"We thought it was the worst thing we could ever hear when we were told Lauren had a brain tumor," she said. "If we only knew then what the endless battle would be like."
There are very few people in the world, even within the medical profession, who have heard of Pseudotumor Cerebri (also known as Idiopathic Intracranial Hypertension) and of those who have heard of it, even fewer medical professionals have ever seen a case or could diagnosis it. So I was rather shocked when I opened the news this morning and PTC was a major headline: http://www.aolhealth.com/2010/05/05/phantom-tumors-a-growing-painful-epidemic-in-children/?ncid=webmaildl1
Also listed was another article of one girl's experience with it: http://media.www.tjcnewspaper.com/media/storage/paper1314/news/2010/04/30/News/.i.Was.Going.To.Be.Blind.Forever-3915766.shtml
I have to admit reading the second article was upsetting for me. It was a lot of "been there, done that". But first I want to talk about the new findings and seeing more and more of it in children.
While I wasn't diagnosed with PTC until I was 21, I genuinely believe my symptoms started when I was 5 and went through a year of tonsilitis (and antibiotics) on a monthly basis. I can look back now and see many times in my life that it presented itself, but I blew it off as headaches, being tired, being stressed or other things. I vividly remember a six month period in my teems of vision issues that I never mentioned to anyone, because in my family you were expected to tough through things.
For me, as I mentioned in an earlier post, PTC was a 7 year nightmare of surgeries, blindness, spinal taps, infections and every medication on the planet. Ironically the last was probably the worst thing, and one theory on the rise. That an overuse of antibiotics and over the counter medications is actually a precipitating factor in people with the right biological risks for developing PTC. And why we learned finally how to manage mine in the late 90's I still live every day in its shadow, but from the damage of the surgeries, but also because this is a CHRONIC LIFELONG CONDITION. I know that I am one tylenol or red wine away from my intracranial pressure going back up, but I at least know for me how to keep it at bay. As April's story above shows, most aren't that lucky.
My recent trip to Mayo, as stressful as it was, was also a major reaffirmation of how lucky I was. I was lucky to find the right doctors, including the amazing doctor at my college health clinic who recognized what it was after about 3 weeks of testing. To have the best person in the country on the disease at that time be at a hospital near where I lived and to have doctors who wouldn't give up. I would also add to my luck that I was headed into the medical field myself and had the knowledge and research facilities to start to explore this horrible disease.

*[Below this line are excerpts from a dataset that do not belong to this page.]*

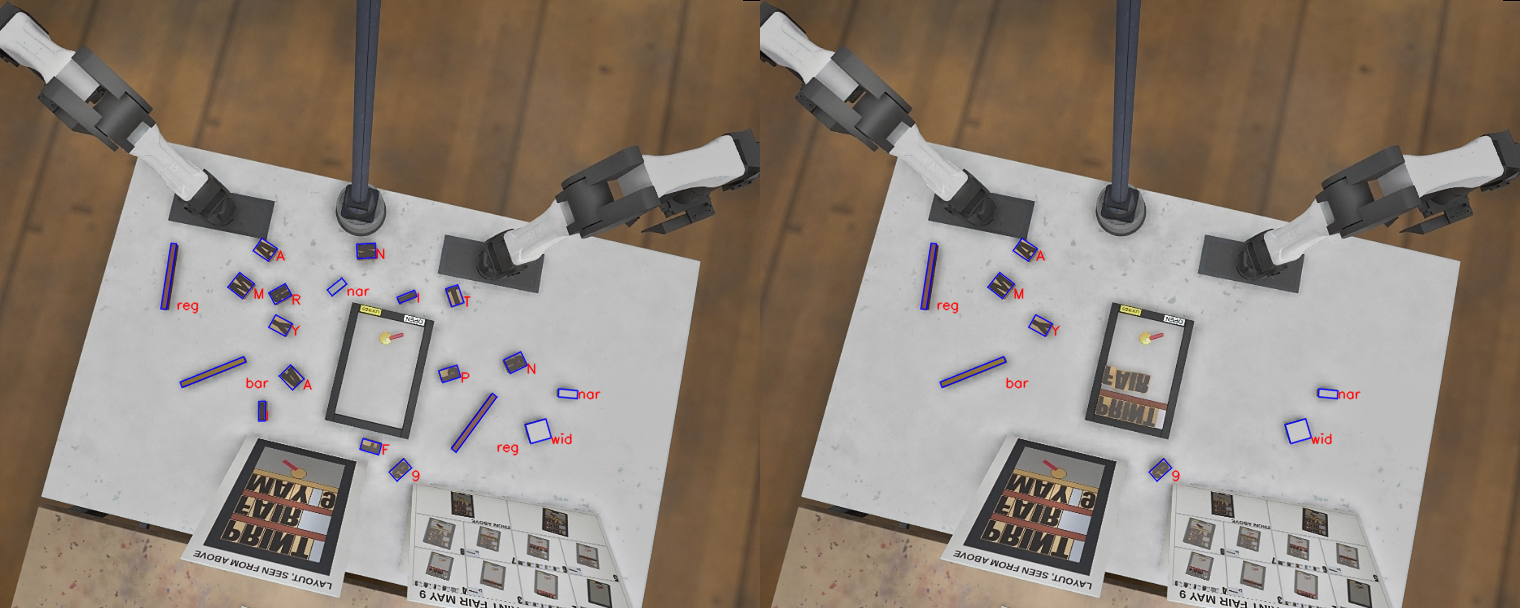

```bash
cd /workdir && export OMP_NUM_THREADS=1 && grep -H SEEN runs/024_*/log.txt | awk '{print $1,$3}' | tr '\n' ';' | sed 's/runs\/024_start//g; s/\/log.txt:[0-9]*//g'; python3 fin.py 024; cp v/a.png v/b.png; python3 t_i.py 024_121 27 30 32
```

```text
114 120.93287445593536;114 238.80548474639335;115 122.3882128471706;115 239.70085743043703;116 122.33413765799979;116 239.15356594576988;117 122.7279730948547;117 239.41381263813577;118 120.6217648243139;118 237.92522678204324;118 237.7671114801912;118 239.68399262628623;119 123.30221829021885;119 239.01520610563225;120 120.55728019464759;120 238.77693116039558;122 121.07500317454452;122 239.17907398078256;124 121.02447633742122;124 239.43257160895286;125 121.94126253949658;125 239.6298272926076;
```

But even more than that, I was lucky at my outcome, and I lose track of that often when I deal with the surgery damage issues. Every single doctor who examined me at Mayo was shocked at for the path my disease took (I was about as bad as you can be for all those years) my vision today is totally intact and other than a slight misalignment of my eyes from a surgery issue (another surgery during PTC not the same one as my leg) my vision is as good as it was before PTC. For all I went through medically, no one would be shocked if I had ended up blind. I owe my Neuro-Ophthalmologist, Dr. Deborah I. Friedman, daily for the fact that I see today. And I have to admit I have not thought about that fact in a long time until my time at the Mayo Clinic.
In one of the articles the point was made about people not "getting it" and them writing it off because "well you don't have cancer". For me that was one of the hardest parts of the active phase of my illness, it being an invisible illness. I remember often saying I would rather have lost a limb or had some outwardly visible illness because then at least people would realize it was real. When you look perfectly healthy and you have something no one has heard of, yet you are having to miss classes, skip work and hide out in your house because your head is too heavy to lift, you are very quickly labelled as a hypochondriac or it must be all psychological. Friends get bored with it and move on, employers tire of it and you lose jobs and you find your world become more and more limited.
I will say another way I was lucky was because I had Dr Friedman who was so involved in the disorder nationwide, my world was greatly expanded beyond many. Together Dr Friedman and I started the first national support group for people with PTC, we did some of the first national clinical studies and I got to meet some really amazing people living with PTC.
In April's story she talks about resiliance and fighting through. It always seemed ironic to me that the more people I met with PTC the more that seemed to be a characteristic of those with the disease. I can think of maybe one person of the 100's I met and talked to who ever really gave up. Yes we all had our moments when we broke down, where it got the better of us, and many times when we wanted to quit, but it seems we always found that drive to get back going again.
As I have shared my story with PTC with people and through this blog I often get asked would I change it if I could. I definitely wouldn't. I think part of the reason I am who I am today was because of those years. I learned more about me and about survival and about the true meanings of friendship and love while I was fighting PTC on a daily basis than I have at any other time in my life, at least up until the last 6 months.